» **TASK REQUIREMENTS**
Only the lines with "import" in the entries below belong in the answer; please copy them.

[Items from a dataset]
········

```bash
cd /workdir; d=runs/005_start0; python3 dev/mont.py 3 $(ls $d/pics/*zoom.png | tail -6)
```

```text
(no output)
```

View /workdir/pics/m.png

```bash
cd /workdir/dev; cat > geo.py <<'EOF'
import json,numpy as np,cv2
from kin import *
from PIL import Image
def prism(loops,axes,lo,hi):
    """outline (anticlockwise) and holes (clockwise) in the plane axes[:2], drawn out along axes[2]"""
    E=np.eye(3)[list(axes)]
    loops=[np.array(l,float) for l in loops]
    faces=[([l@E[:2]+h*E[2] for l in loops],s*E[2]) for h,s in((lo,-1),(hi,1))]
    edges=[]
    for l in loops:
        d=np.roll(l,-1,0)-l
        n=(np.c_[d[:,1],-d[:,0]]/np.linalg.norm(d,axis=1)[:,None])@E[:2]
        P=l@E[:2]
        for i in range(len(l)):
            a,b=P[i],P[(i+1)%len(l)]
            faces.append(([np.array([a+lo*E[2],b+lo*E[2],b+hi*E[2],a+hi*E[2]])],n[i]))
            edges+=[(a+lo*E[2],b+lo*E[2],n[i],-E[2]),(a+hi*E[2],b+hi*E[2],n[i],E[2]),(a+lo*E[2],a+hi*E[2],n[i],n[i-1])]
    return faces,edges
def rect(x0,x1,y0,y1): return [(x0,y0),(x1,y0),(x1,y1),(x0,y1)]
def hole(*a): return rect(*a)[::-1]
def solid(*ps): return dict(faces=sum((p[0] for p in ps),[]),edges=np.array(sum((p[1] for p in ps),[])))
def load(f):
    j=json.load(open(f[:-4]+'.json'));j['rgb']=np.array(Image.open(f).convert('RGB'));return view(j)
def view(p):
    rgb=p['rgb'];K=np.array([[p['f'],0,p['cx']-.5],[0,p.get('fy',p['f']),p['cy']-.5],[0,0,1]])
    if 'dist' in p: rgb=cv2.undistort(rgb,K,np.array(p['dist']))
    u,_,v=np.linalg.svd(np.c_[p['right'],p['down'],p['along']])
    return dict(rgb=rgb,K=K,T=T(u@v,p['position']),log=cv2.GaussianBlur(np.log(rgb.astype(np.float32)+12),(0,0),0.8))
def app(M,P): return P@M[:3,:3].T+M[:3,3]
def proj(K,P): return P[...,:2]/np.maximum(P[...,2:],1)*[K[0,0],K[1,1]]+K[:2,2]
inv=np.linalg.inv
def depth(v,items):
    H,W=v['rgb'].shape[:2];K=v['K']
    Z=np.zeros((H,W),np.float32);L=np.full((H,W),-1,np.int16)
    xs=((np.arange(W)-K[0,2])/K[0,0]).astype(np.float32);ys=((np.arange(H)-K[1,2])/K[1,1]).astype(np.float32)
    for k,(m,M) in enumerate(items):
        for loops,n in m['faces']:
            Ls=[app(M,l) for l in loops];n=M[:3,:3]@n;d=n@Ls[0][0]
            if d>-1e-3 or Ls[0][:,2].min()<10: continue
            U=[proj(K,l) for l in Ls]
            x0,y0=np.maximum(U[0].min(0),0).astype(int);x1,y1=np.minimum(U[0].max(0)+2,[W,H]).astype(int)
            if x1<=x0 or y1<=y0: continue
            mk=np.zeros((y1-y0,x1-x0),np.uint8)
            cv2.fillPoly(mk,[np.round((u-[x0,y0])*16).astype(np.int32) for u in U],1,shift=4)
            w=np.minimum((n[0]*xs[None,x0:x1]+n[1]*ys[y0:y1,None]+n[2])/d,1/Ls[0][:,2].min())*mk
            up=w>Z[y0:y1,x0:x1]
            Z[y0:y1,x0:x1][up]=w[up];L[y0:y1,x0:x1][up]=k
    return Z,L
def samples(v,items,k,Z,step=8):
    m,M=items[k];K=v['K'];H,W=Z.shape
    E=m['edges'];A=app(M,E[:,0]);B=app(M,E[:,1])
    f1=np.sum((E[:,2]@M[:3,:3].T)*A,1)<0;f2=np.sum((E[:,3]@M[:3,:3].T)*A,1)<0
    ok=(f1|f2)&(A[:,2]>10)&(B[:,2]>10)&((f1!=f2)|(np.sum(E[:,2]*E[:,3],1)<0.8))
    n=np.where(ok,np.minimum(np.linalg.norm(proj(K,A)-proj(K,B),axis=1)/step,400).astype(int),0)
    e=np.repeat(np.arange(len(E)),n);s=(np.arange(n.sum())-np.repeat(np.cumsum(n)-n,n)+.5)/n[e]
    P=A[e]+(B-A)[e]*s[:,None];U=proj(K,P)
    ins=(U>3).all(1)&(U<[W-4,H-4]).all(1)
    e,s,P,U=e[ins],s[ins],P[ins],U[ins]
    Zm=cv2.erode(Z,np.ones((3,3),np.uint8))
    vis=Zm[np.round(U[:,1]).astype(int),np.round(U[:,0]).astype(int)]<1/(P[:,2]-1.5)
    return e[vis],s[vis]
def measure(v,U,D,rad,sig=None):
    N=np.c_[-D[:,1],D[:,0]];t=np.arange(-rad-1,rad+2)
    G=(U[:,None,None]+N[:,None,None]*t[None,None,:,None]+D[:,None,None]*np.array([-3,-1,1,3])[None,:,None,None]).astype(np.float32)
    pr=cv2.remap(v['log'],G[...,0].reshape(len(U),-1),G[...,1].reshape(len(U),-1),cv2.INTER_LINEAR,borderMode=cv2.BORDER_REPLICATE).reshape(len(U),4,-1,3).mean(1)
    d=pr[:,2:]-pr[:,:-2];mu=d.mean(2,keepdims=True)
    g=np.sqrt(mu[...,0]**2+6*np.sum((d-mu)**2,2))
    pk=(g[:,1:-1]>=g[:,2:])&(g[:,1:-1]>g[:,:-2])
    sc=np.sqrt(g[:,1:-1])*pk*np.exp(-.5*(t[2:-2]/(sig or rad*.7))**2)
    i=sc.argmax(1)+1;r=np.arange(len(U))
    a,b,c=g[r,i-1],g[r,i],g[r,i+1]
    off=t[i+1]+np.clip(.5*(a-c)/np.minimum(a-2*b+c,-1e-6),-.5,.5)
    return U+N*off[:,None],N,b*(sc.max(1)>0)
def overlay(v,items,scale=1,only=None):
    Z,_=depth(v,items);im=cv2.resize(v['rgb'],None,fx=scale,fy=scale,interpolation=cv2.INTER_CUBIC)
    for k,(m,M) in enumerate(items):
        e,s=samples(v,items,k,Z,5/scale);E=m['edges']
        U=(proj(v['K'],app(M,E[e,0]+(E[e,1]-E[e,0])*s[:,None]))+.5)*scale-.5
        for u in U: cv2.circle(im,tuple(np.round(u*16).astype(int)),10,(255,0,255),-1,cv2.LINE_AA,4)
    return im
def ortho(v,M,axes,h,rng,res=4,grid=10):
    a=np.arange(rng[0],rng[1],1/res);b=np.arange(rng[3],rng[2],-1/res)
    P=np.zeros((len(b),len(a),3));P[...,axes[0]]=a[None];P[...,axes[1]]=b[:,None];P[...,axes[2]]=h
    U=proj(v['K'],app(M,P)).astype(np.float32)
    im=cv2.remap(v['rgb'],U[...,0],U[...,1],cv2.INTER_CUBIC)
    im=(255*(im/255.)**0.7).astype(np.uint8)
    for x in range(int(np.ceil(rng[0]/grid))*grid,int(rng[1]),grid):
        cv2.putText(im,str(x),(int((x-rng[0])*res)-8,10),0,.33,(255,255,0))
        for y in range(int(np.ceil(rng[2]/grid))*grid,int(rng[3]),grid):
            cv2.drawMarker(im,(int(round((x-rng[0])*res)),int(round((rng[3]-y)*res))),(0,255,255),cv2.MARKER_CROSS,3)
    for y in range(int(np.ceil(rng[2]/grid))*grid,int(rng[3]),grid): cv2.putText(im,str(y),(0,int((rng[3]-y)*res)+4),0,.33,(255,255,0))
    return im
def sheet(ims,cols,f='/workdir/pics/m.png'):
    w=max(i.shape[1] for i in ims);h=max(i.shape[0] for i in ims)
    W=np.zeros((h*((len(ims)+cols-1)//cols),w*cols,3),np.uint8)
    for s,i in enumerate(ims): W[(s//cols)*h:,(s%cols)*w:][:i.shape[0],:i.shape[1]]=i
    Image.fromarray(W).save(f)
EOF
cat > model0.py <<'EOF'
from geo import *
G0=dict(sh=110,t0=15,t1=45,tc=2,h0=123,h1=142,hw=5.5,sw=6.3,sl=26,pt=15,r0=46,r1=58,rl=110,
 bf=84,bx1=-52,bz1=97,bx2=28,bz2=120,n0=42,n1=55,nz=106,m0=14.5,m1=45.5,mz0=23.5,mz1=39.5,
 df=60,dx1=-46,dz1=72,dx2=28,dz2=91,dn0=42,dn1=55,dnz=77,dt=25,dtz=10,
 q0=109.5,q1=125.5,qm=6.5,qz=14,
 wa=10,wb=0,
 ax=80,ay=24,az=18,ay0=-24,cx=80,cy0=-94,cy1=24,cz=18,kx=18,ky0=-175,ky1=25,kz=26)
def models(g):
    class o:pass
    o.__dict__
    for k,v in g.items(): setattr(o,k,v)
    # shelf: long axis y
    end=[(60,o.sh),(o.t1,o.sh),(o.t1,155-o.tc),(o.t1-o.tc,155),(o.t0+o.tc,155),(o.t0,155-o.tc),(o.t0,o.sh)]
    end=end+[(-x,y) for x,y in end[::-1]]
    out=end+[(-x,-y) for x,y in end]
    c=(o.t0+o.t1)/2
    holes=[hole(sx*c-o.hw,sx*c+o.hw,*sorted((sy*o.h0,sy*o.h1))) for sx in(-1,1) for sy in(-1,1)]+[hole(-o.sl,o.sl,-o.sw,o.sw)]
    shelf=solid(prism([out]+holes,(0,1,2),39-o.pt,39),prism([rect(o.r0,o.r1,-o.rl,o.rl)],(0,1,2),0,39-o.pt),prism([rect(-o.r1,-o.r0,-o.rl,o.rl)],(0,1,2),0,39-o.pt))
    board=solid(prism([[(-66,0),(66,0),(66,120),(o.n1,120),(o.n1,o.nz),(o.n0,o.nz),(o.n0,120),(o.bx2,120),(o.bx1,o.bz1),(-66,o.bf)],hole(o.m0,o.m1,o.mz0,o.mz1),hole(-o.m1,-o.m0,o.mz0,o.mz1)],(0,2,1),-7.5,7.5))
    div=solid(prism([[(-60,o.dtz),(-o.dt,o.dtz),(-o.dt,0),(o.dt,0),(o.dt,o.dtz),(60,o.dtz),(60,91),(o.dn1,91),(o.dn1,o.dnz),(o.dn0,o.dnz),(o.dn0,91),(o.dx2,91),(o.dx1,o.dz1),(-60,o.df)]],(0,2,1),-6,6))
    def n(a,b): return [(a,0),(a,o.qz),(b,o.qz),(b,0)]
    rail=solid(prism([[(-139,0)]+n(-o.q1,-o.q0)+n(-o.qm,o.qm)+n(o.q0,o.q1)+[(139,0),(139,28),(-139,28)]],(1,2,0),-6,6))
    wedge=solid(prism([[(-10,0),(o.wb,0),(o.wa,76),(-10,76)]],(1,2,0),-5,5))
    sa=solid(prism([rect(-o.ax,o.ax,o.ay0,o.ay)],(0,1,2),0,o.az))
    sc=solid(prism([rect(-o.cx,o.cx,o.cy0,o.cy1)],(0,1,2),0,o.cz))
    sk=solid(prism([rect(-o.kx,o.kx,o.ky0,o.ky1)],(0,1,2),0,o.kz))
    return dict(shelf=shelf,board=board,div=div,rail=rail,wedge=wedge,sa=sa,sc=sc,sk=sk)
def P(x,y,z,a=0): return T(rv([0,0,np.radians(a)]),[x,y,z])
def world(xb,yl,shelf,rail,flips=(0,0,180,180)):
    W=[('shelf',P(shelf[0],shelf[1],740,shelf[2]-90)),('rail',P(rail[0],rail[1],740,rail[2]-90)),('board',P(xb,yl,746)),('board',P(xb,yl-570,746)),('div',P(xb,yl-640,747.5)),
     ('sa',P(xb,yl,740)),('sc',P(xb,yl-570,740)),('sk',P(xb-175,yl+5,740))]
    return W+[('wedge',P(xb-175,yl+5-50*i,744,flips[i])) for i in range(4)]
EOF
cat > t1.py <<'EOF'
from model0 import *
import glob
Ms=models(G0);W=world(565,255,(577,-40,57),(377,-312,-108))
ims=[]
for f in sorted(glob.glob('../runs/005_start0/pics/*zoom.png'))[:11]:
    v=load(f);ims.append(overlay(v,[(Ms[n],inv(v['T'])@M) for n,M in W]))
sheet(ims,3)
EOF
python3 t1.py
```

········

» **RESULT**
import json,numpy as np,cv2
from kin import *
from PIL import Image
from geo import *
from model0 import *
import glob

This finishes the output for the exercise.